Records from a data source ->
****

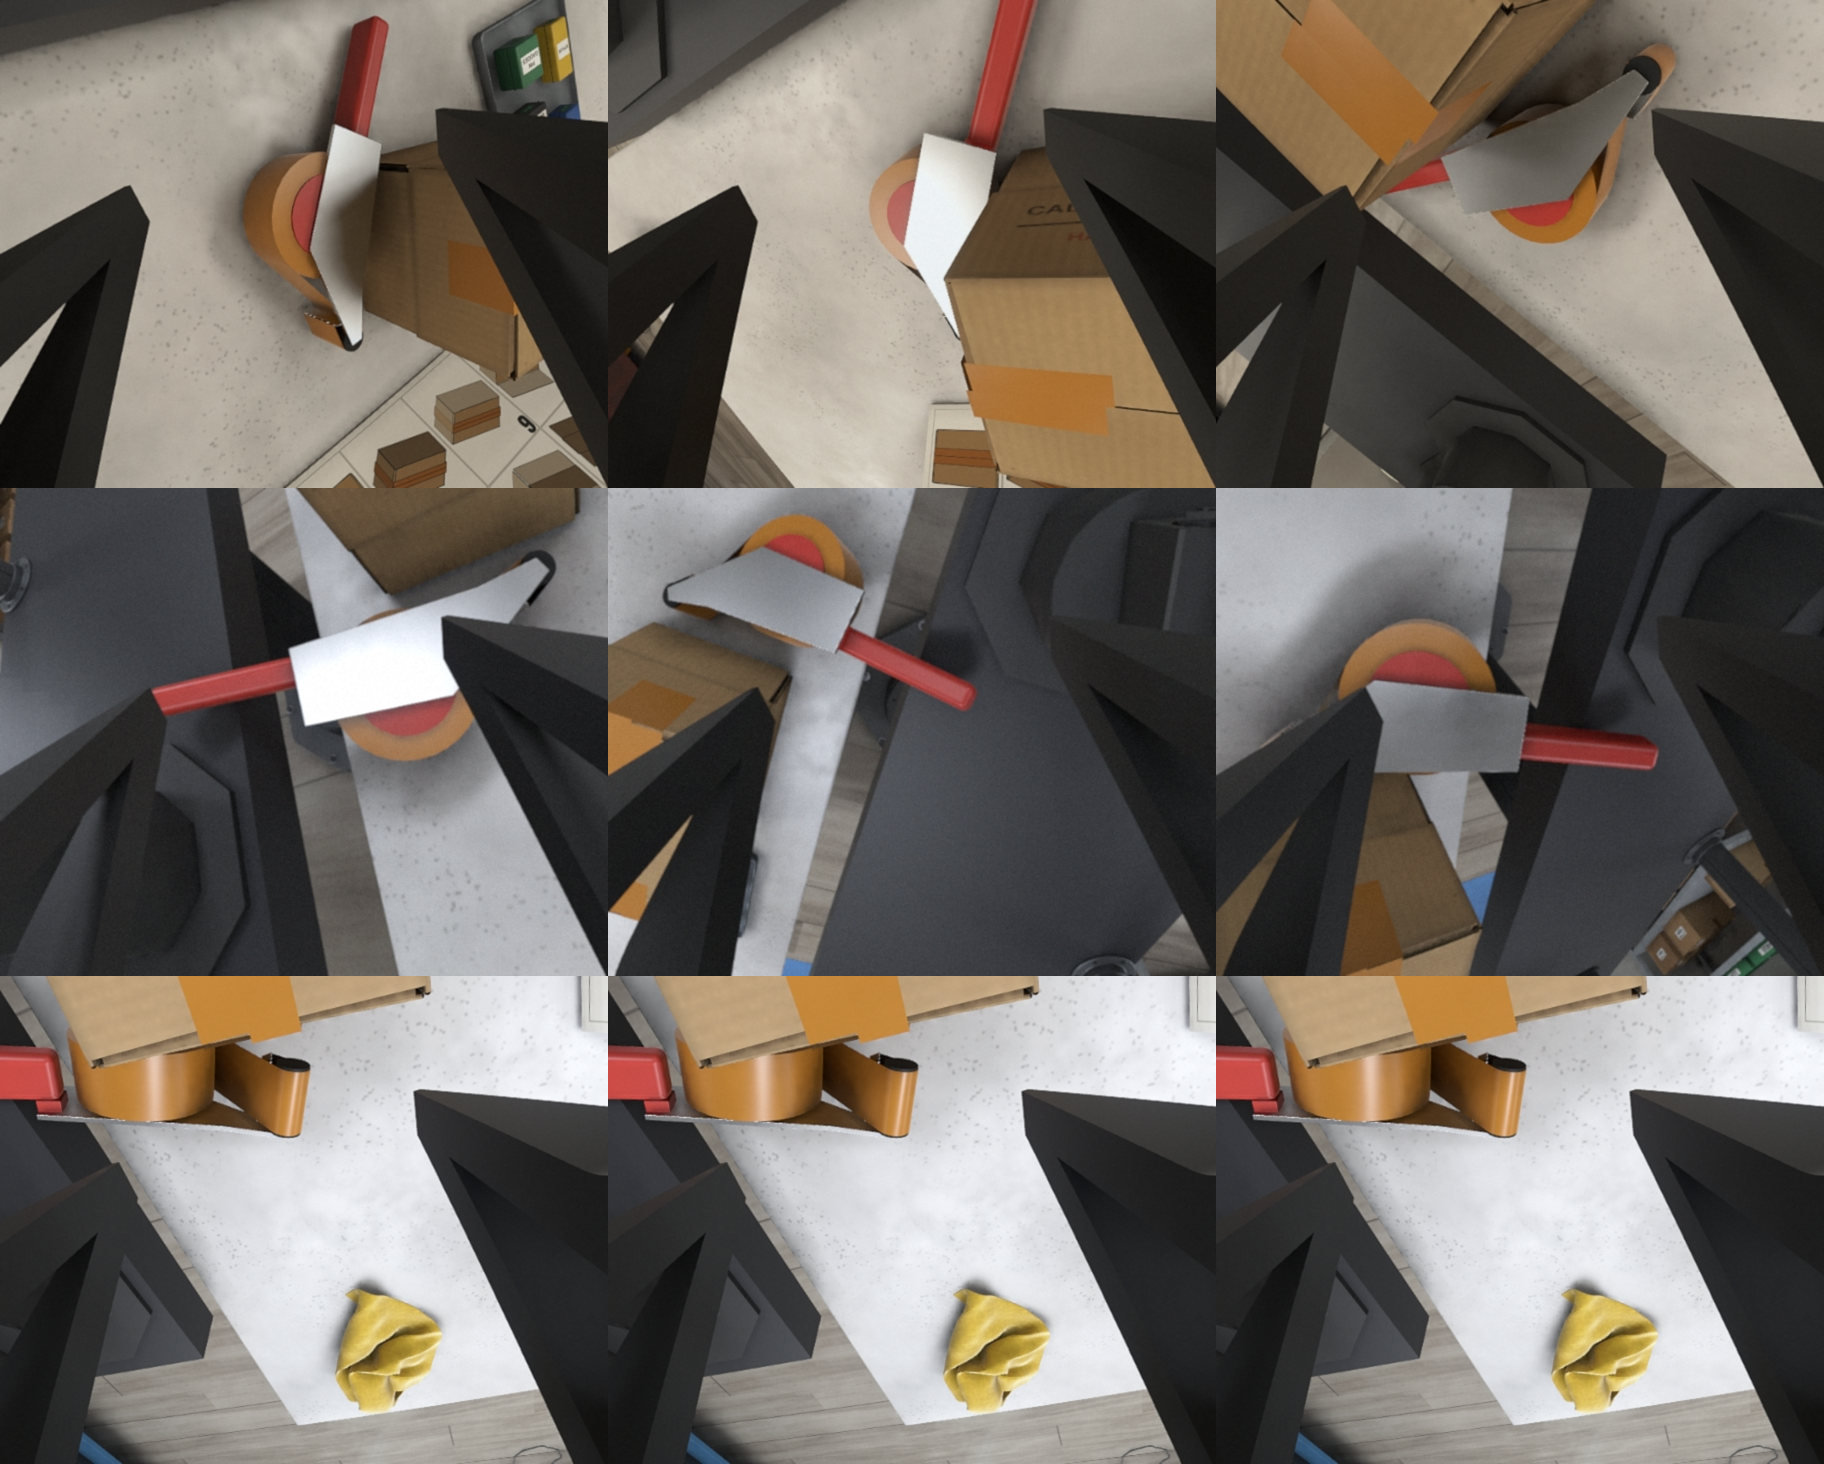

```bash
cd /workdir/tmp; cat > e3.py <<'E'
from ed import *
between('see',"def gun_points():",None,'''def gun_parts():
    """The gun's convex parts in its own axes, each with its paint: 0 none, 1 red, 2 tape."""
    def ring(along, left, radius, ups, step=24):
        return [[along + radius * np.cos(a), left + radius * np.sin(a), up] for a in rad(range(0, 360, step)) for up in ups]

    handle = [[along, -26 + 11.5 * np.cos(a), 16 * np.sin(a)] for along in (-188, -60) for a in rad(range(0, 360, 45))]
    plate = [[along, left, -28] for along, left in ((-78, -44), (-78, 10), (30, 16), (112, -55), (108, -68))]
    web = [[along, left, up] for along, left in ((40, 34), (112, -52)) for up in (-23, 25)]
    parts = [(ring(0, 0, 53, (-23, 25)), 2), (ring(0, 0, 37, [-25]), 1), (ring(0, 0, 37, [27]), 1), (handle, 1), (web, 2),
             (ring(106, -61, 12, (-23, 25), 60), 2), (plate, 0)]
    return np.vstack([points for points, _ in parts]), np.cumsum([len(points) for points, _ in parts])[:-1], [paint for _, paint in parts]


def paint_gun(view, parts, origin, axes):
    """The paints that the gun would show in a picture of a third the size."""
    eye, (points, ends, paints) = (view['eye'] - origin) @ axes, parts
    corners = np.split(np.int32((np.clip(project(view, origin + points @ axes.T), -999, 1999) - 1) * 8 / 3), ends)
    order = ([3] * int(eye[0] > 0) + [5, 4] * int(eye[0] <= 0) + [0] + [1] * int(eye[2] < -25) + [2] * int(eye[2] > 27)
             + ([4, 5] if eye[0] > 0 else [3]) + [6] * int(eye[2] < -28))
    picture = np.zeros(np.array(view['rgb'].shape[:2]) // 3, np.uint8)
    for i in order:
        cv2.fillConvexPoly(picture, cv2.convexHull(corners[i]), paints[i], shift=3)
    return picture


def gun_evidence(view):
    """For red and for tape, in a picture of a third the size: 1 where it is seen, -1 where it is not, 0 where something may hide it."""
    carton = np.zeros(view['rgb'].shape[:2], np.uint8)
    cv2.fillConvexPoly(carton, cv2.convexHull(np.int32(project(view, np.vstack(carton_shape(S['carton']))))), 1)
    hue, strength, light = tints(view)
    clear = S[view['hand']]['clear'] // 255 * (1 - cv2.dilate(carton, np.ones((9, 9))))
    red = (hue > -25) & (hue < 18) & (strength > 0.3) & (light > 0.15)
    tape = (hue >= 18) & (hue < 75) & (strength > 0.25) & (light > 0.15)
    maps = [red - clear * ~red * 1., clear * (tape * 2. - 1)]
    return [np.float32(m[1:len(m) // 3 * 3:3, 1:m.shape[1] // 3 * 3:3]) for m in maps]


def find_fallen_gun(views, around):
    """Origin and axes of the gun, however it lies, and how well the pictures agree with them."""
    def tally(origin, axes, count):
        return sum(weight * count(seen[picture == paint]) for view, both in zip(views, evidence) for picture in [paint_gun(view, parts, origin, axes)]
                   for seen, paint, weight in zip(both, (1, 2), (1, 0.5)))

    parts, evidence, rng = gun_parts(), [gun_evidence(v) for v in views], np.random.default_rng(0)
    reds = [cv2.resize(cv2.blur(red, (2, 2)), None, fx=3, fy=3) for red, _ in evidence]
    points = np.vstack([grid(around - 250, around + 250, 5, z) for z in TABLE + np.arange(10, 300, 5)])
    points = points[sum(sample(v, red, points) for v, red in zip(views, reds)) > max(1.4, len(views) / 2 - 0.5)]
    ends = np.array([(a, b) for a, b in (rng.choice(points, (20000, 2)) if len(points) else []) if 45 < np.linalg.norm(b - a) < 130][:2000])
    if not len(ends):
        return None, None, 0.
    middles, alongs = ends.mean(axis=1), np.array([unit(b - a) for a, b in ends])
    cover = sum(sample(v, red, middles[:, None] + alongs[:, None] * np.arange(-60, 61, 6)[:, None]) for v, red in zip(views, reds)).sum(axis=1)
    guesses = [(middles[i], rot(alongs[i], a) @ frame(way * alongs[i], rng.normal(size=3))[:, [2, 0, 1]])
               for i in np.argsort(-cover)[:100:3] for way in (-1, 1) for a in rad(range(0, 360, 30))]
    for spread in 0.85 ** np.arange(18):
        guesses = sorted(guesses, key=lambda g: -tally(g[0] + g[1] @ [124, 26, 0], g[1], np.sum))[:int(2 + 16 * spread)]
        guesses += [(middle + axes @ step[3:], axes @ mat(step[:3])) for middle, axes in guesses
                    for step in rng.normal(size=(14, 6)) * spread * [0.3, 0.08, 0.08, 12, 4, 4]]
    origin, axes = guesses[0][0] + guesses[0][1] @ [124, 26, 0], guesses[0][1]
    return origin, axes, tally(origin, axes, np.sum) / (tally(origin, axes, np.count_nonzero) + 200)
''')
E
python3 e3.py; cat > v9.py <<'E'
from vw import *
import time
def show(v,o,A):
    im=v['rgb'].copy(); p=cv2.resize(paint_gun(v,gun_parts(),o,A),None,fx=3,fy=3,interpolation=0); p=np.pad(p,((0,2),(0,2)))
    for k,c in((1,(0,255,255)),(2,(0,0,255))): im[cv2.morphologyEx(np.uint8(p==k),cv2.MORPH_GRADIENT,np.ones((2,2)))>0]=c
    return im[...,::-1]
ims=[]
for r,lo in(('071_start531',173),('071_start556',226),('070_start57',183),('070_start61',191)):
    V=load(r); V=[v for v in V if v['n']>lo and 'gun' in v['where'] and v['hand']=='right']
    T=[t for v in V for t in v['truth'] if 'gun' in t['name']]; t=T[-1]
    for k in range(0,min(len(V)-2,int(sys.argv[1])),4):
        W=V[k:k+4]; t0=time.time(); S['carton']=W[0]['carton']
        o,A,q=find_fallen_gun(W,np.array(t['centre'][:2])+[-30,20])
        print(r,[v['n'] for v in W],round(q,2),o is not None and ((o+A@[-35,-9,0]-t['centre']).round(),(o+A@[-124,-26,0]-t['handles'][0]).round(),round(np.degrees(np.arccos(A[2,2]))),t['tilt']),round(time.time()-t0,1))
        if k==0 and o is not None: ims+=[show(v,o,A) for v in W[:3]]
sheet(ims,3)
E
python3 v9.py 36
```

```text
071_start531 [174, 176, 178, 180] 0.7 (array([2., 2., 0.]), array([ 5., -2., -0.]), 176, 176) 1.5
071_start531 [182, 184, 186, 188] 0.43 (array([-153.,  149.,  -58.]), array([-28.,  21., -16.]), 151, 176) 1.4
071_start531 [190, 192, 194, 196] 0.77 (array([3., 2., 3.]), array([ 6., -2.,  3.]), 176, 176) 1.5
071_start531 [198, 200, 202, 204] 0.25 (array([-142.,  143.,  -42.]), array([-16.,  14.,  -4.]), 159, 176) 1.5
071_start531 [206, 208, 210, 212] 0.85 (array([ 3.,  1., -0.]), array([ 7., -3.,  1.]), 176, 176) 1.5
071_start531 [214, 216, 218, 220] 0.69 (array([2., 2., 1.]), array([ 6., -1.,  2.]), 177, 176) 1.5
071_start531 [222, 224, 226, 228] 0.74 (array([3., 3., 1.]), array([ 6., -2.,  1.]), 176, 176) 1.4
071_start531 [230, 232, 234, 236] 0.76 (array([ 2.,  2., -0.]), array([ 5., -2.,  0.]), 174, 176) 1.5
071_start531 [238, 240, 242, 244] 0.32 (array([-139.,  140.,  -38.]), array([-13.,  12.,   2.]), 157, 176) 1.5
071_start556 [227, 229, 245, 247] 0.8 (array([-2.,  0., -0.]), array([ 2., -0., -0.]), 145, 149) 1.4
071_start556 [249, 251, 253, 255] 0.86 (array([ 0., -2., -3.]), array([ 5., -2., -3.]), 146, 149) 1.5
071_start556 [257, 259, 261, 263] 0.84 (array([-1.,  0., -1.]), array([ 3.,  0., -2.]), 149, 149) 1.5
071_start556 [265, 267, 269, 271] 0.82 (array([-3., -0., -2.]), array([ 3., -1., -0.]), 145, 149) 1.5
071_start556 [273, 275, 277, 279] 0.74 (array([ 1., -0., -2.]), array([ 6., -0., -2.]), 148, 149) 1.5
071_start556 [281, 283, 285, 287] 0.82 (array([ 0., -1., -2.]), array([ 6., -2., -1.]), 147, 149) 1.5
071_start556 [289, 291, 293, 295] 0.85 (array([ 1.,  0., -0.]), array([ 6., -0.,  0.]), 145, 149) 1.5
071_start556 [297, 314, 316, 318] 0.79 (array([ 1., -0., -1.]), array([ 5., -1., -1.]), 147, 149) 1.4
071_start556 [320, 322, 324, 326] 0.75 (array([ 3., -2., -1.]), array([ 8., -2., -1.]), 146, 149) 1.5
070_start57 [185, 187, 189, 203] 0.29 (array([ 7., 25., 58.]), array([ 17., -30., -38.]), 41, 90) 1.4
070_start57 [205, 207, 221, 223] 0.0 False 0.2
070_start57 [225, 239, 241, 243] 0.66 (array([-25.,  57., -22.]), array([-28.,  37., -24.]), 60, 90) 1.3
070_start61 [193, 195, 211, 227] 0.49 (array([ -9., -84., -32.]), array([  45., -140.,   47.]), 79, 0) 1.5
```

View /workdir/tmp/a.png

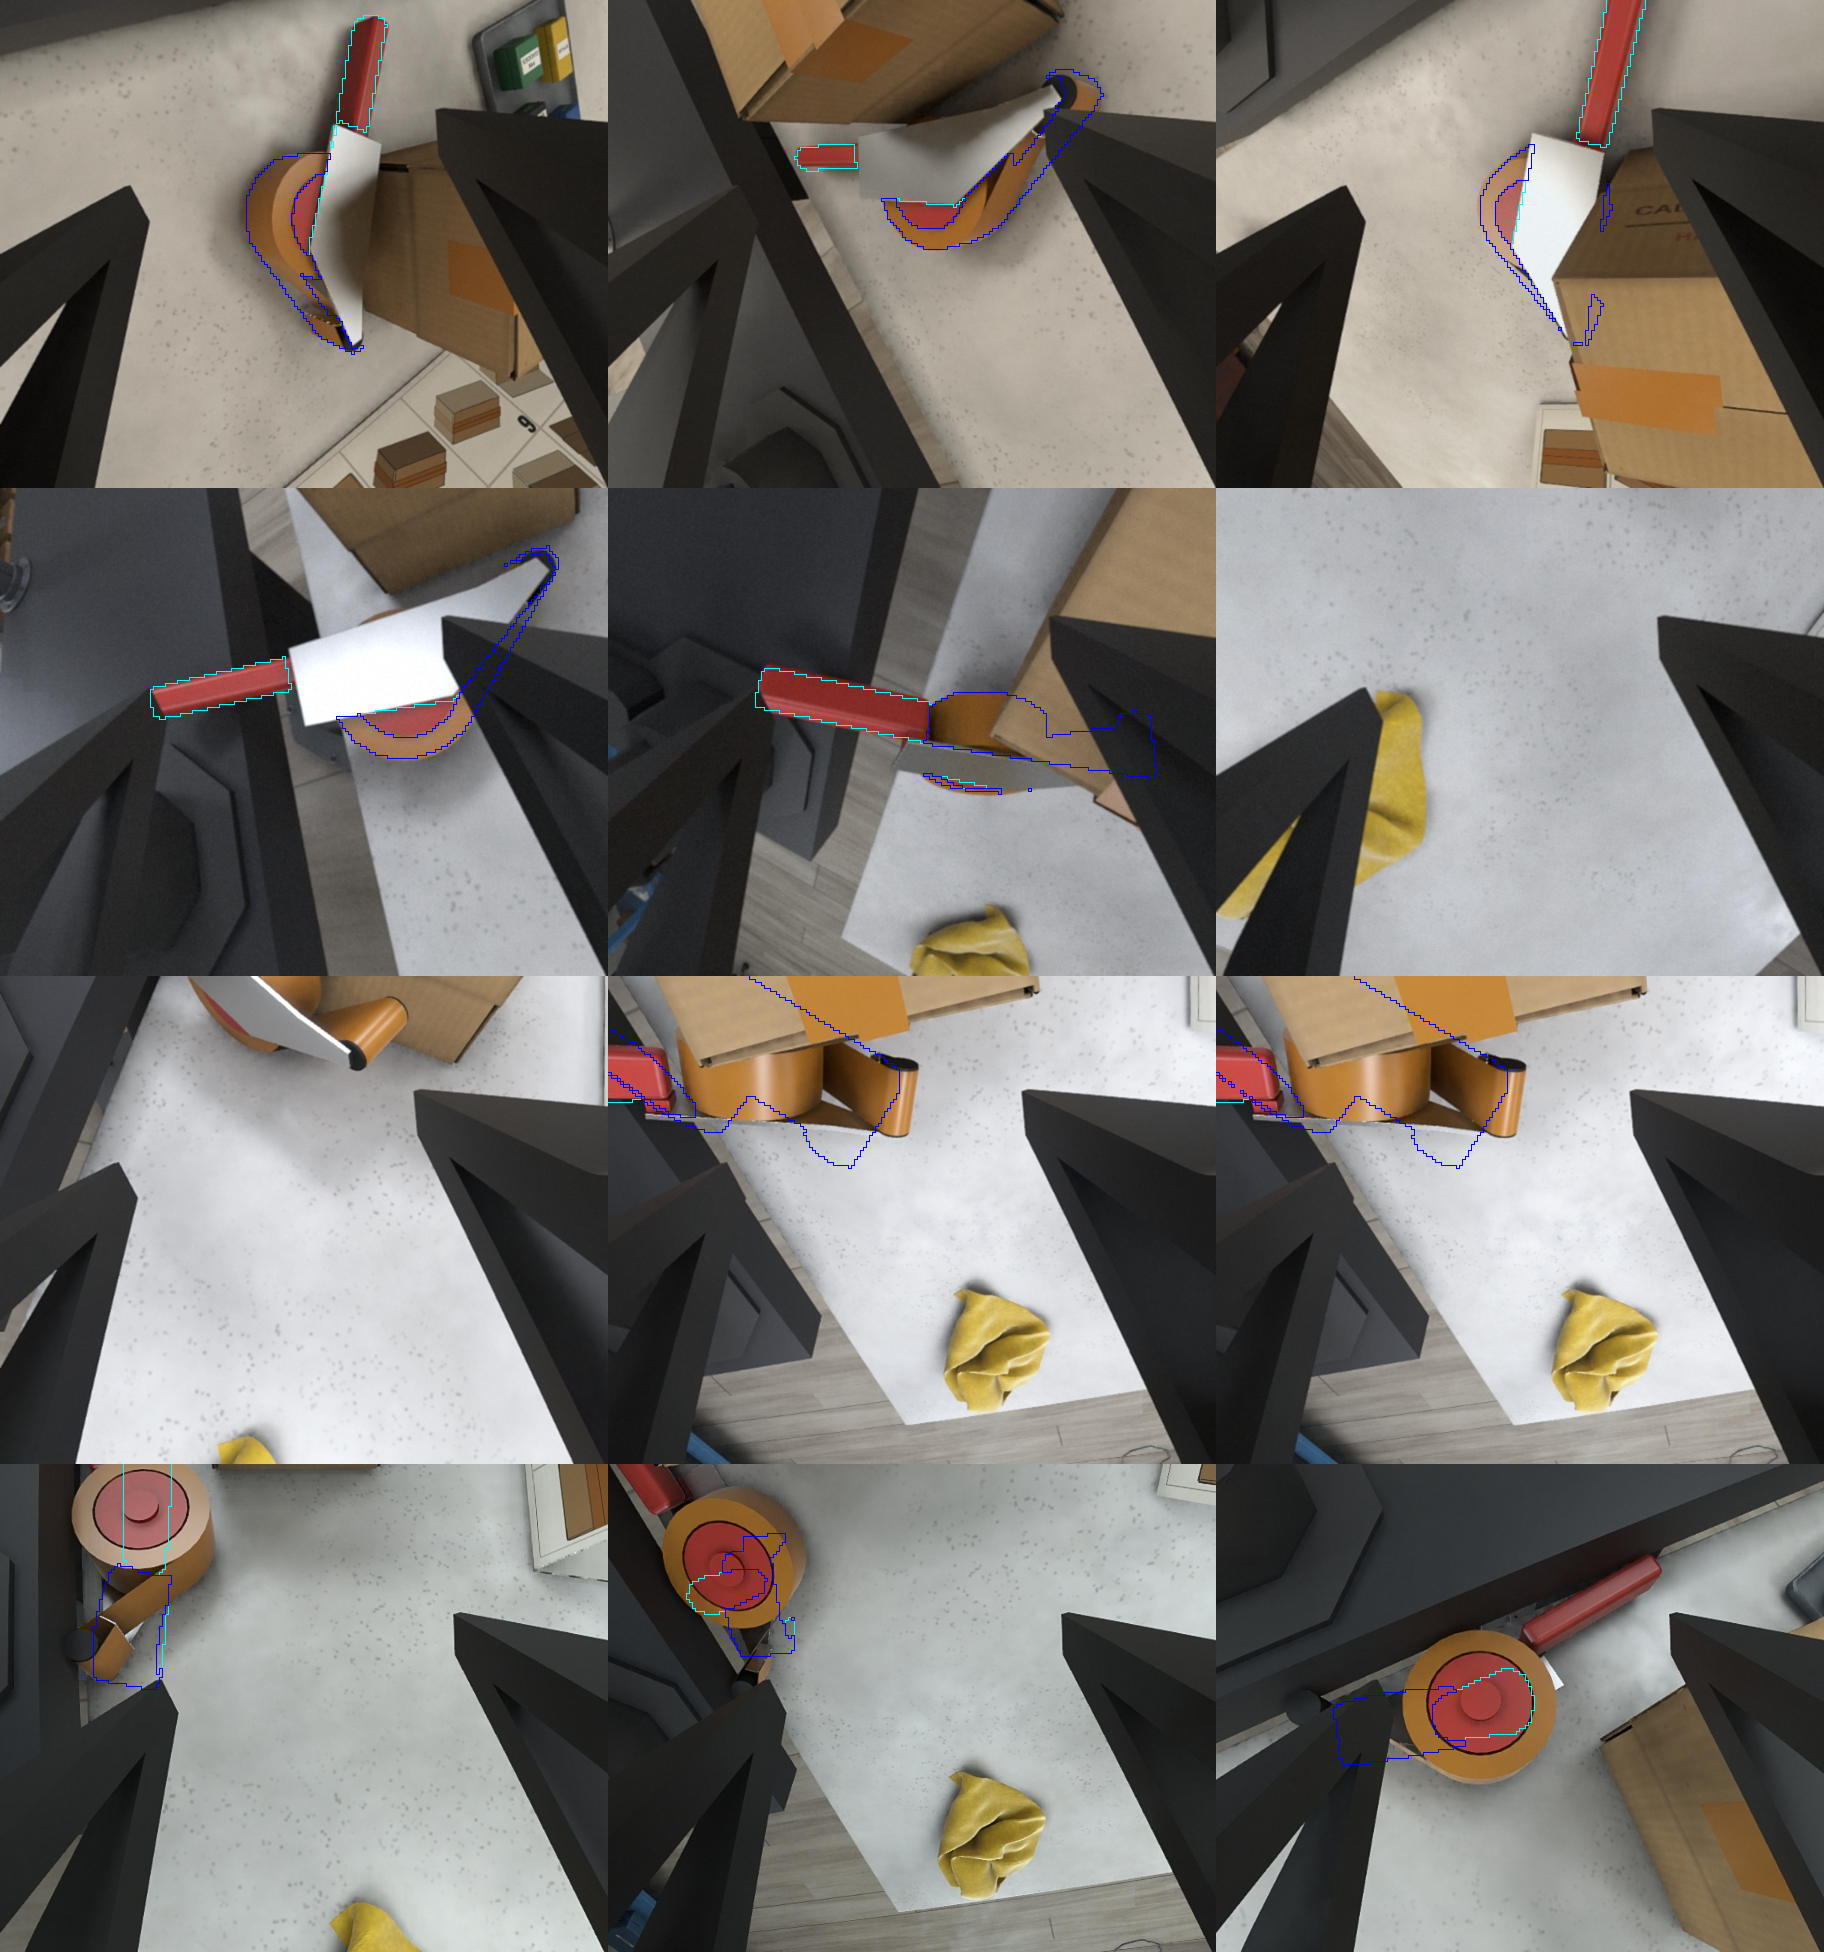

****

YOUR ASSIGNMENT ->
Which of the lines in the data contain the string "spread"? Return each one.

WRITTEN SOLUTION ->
    for spread in 0.85 ** np.arange(18):
        guesses = sorted(guesses, key=lambda g: -tally(g[0] + g[1] @ [124, 26, 0], g[1], np.sum))[:int(2 + 16 * spread)]
                    for step in rng.normal(size=(14, 6)) * spread * [0.3, 0.08, 0.08, 12, 4, 4]]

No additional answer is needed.